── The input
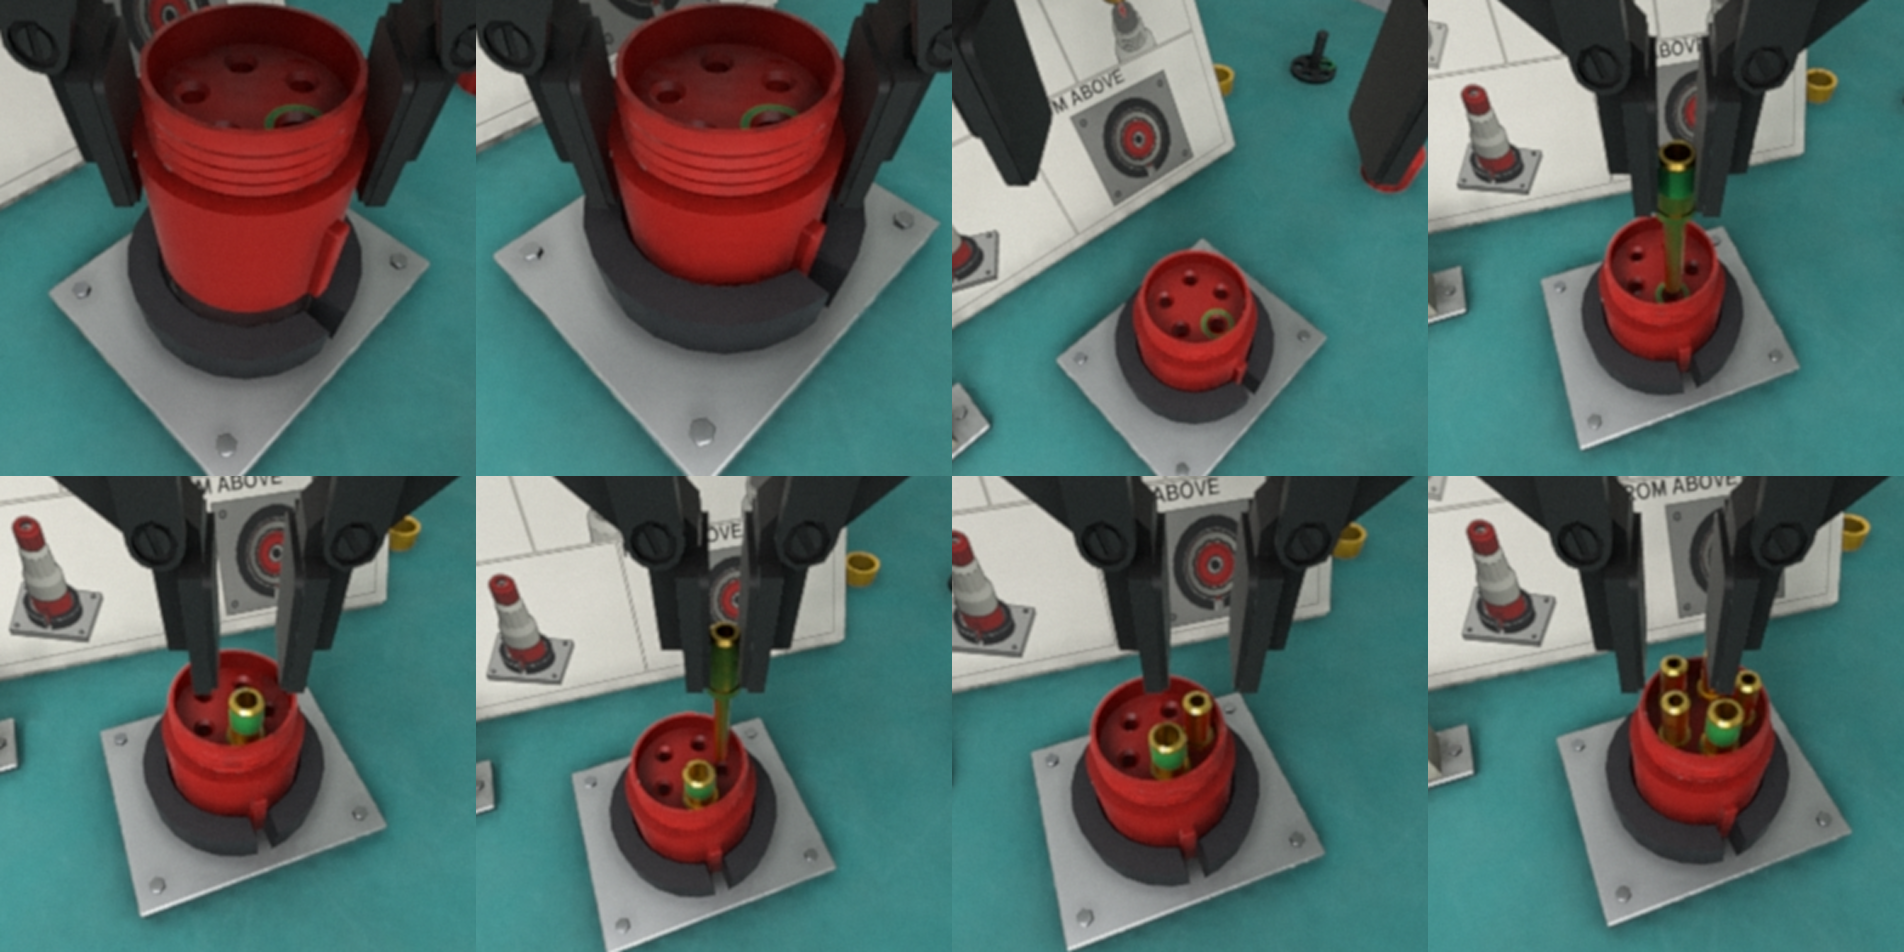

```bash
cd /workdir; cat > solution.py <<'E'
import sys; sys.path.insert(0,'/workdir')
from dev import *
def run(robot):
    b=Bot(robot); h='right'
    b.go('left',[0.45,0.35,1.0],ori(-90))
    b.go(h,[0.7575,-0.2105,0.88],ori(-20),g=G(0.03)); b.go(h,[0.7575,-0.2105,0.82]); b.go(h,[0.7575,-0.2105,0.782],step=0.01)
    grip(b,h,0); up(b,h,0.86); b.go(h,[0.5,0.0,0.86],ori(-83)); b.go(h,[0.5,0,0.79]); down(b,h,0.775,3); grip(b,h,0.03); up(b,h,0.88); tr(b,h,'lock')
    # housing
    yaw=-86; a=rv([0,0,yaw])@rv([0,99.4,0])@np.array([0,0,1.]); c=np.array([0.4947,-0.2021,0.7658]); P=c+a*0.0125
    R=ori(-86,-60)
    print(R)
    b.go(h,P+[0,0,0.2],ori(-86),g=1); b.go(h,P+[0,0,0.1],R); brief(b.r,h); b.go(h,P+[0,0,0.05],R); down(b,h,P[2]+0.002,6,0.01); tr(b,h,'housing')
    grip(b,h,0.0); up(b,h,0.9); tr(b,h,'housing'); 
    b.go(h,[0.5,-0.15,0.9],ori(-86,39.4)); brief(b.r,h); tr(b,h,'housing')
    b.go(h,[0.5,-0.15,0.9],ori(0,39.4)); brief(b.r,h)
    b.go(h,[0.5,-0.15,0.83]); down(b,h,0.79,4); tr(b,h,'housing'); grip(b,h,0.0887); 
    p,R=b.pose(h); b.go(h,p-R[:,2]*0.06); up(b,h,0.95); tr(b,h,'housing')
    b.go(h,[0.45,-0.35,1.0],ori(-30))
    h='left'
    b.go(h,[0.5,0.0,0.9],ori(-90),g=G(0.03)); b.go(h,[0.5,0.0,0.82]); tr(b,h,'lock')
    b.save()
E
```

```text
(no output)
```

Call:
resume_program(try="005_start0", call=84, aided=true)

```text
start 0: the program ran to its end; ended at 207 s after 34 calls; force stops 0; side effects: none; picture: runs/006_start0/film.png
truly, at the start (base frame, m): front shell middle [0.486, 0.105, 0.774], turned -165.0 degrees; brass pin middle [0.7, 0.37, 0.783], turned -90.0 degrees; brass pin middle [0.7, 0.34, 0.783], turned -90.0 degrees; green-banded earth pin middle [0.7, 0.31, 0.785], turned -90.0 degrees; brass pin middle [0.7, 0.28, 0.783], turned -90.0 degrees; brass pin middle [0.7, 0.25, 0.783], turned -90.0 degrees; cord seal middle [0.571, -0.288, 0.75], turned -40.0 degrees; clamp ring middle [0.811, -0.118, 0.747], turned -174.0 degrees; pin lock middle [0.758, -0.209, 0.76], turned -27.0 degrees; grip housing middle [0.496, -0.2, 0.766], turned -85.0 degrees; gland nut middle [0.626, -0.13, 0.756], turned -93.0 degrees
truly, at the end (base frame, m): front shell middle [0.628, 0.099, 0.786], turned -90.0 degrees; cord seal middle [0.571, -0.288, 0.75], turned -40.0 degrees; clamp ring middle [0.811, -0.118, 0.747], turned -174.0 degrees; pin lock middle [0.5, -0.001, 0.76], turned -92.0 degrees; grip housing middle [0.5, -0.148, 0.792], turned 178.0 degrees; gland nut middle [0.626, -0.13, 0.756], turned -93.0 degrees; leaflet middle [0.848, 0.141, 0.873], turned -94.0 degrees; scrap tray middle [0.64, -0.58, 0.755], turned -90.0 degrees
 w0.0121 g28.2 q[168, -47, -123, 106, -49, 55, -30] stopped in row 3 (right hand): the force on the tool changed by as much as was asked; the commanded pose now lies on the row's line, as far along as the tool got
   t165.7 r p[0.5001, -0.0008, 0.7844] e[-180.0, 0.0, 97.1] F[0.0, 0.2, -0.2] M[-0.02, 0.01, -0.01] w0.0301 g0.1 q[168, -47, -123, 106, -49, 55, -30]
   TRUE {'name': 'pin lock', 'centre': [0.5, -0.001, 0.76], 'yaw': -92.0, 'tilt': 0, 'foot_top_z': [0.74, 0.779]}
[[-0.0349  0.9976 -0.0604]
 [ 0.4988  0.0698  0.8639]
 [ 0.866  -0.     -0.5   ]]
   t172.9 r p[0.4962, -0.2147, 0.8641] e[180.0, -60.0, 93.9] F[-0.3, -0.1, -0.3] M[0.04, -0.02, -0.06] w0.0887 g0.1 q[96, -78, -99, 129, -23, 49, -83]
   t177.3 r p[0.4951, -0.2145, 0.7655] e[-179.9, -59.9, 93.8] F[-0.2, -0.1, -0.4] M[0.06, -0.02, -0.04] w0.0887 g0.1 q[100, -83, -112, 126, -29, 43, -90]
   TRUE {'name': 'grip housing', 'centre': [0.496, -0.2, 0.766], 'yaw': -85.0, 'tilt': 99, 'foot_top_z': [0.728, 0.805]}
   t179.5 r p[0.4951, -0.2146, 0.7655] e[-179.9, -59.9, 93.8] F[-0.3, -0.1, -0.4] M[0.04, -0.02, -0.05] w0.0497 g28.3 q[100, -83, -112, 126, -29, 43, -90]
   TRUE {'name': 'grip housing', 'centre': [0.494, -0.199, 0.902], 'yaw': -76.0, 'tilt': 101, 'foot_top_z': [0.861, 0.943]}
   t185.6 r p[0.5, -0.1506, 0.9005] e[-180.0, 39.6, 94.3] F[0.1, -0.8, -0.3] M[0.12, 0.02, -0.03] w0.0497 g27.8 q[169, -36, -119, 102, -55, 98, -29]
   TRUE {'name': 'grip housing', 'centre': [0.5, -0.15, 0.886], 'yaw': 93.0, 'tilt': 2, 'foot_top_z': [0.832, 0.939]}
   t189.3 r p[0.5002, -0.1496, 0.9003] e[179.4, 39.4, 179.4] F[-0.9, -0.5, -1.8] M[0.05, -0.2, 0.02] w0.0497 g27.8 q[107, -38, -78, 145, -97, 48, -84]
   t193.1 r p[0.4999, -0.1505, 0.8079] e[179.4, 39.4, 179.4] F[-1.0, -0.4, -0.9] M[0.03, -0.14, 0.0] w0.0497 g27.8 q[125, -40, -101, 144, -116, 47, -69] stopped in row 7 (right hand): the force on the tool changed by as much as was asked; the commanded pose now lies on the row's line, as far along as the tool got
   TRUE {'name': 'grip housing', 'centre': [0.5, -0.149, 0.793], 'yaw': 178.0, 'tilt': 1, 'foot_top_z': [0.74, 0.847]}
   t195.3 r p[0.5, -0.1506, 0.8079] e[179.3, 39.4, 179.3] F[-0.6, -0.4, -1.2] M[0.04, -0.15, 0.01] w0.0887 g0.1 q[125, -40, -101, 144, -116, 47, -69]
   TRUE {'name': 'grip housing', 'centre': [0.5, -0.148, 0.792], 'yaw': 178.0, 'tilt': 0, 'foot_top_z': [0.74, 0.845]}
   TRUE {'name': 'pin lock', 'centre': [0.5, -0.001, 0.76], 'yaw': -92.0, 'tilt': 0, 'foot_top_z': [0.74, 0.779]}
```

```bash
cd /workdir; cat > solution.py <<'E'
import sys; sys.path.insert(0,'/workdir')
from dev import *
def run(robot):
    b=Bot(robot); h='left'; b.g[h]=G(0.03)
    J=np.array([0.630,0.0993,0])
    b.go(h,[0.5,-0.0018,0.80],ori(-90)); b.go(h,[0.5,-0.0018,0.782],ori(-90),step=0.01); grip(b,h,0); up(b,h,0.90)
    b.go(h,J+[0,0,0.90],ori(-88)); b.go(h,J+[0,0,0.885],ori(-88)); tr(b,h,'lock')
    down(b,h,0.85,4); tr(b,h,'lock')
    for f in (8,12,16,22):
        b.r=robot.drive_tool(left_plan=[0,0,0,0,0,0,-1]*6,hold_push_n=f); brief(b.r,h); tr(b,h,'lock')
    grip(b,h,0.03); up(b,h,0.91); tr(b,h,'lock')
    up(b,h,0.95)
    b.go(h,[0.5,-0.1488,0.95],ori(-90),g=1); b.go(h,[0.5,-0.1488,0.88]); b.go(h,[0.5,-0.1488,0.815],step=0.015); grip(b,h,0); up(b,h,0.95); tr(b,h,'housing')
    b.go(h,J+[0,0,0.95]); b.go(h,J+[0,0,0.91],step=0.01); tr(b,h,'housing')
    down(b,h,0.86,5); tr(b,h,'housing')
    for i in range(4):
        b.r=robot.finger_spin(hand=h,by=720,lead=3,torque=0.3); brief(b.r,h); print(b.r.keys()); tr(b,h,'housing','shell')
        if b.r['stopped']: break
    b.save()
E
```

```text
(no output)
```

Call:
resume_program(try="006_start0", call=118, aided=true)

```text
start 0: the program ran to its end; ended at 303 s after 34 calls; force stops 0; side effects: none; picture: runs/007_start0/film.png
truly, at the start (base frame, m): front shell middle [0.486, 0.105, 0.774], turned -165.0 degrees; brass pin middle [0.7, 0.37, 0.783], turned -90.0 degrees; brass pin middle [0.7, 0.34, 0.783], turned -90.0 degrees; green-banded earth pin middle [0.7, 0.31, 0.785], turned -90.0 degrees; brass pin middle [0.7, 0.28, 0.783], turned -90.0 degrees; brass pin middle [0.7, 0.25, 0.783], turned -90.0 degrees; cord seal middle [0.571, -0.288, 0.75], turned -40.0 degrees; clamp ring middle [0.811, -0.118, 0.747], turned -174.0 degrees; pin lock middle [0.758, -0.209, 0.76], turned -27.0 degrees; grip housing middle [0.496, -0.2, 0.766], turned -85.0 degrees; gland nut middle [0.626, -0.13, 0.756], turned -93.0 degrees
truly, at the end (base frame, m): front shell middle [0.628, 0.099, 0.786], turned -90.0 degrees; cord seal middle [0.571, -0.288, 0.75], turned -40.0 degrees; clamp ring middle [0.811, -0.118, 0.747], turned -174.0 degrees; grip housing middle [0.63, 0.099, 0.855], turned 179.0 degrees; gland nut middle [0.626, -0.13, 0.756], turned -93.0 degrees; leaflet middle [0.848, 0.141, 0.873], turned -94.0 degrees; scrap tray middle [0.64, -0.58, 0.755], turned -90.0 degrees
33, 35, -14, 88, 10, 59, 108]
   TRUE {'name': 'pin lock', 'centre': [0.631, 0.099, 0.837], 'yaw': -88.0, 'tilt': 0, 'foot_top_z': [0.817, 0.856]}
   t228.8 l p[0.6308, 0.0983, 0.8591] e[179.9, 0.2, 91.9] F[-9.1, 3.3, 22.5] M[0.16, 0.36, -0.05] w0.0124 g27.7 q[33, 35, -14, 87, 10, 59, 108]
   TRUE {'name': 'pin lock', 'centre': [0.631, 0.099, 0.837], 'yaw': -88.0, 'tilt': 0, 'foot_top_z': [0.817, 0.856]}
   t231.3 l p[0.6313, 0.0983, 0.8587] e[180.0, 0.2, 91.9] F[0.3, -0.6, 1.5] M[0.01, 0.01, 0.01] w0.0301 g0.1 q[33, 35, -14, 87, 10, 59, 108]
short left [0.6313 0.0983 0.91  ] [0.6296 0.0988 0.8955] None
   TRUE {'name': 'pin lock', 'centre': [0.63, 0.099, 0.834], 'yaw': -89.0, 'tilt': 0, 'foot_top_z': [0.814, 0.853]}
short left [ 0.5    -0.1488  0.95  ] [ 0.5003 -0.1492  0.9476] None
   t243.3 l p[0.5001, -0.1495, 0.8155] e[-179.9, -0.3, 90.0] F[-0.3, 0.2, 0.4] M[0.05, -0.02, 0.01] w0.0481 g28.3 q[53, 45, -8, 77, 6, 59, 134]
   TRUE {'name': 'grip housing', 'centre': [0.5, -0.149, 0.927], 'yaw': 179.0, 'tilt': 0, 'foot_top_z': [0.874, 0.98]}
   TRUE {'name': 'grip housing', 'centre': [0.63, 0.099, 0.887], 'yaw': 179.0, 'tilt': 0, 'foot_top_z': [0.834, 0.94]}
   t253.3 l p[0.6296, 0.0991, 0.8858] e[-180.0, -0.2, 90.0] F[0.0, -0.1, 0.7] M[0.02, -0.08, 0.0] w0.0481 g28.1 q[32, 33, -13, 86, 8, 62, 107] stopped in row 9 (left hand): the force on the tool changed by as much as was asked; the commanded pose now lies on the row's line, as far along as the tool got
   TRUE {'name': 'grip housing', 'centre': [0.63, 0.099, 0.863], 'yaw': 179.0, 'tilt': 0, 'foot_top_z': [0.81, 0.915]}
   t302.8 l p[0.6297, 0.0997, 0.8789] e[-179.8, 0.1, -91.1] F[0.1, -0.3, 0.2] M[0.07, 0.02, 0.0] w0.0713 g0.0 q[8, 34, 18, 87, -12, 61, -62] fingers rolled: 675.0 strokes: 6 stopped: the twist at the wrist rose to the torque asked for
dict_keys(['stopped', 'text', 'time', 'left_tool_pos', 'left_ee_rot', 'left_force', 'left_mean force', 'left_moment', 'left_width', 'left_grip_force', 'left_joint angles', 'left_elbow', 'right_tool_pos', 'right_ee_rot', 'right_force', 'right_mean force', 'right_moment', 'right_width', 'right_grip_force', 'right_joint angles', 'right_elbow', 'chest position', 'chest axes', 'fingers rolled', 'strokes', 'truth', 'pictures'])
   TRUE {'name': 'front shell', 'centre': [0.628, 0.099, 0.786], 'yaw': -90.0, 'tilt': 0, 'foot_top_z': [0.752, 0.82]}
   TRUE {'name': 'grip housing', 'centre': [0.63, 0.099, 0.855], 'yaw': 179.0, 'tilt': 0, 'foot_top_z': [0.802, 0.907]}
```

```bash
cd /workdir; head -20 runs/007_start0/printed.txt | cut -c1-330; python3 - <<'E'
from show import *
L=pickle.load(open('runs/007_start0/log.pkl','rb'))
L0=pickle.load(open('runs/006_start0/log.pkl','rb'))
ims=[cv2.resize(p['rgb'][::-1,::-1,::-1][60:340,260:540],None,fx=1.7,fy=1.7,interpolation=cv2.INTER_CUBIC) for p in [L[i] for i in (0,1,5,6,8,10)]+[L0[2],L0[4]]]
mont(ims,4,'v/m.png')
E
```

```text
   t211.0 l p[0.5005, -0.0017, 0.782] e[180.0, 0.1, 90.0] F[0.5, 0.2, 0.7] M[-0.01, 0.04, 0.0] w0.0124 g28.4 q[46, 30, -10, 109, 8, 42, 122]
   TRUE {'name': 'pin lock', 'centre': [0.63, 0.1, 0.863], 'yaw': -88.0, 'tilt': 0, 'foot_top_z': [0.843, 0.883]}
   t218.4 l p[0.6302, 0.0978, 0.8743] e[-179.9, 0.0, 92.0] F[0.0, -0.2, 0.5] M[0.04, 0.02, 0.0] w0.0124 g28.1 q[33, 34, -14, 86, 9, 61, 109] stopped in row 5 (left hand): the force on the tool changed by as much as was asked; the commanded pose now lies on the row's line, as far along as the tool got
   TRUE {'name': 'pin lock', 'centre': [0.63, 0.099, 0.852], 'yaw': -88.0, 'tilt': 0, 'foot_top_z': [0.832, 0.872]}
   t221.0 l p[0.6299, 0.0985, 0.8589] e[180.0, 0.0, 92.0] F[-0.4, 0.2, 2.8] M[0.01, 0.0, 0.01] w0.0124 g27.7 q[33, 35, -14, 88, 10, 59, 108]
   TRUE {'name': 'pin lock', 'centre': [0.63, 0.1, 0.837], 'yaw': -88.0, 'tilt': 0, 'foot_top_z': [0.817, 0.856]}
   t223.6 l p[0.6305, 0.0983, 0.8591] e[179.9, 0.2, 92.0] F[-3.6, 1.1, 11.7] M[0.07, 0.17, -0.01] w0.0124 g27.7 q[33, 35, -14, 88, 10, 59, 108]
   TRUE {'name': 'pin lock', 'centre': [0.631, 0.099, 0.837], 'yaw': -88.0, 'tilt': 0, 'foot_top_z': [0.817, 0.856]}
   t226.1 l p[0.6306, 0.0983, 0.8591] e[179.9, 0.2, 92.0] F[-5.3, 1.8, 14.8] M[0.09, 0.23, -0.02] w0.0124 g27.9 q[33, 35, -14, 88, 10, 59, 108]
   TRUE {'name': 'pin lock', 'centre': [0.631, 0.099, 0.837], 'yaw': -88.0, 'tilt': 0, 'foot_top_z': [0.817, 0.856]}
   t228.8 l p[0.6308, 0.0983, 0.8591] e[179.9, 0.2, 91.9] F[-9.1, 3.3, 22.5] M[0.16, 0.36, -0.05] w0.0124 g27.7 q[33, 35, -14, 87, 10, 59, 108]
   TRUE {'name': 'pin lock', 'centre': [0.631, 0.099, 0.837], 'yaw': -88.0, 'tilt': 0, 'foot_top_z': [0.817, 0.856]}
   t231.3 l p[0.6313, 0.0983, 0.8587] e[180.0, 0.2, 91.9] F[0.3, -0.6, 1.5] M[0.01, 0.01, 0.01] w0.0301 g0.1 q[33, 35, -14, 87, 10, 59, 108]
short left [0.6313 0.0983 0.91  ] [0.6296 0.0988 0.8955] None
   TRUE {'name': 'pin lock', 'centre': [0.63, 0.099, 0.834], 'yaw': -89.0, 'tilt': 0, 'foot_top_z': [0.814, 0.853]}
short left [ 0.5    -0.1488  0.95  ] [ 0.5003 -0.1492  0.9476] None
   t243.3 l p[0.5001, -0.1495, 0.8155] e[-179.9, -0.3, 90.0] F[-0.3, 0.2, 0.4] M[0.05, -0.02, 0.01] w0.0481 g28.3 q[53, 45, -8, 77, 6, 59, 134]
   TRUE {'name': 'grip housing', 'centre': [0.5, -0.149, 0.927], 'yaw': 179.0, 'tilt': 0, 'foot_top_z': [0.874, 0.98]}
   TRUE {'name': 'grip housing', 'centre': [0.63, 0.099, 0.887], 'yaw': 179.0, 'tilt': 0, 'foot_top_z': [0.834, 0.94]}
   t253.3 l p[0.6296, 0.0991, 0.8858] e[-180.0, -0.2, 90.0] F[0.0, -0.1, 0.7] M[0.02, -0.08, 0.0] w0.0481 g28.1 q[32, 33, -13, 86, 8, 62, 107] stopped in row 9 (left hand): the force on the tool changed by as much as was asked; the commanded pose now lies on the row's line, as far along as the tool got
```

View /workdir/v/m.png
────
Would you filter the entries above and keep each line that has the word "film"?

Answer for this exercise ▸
start 0: the program ran to its end; ended at 207 s after 34 calls; force stops 0; side effects: none; picture: runs/006_start0/film.png
start 0: the program ran to its end; ended at 303 s after 34 calls; force stops 0; side effects: none; picture: runs/007_start0/film.png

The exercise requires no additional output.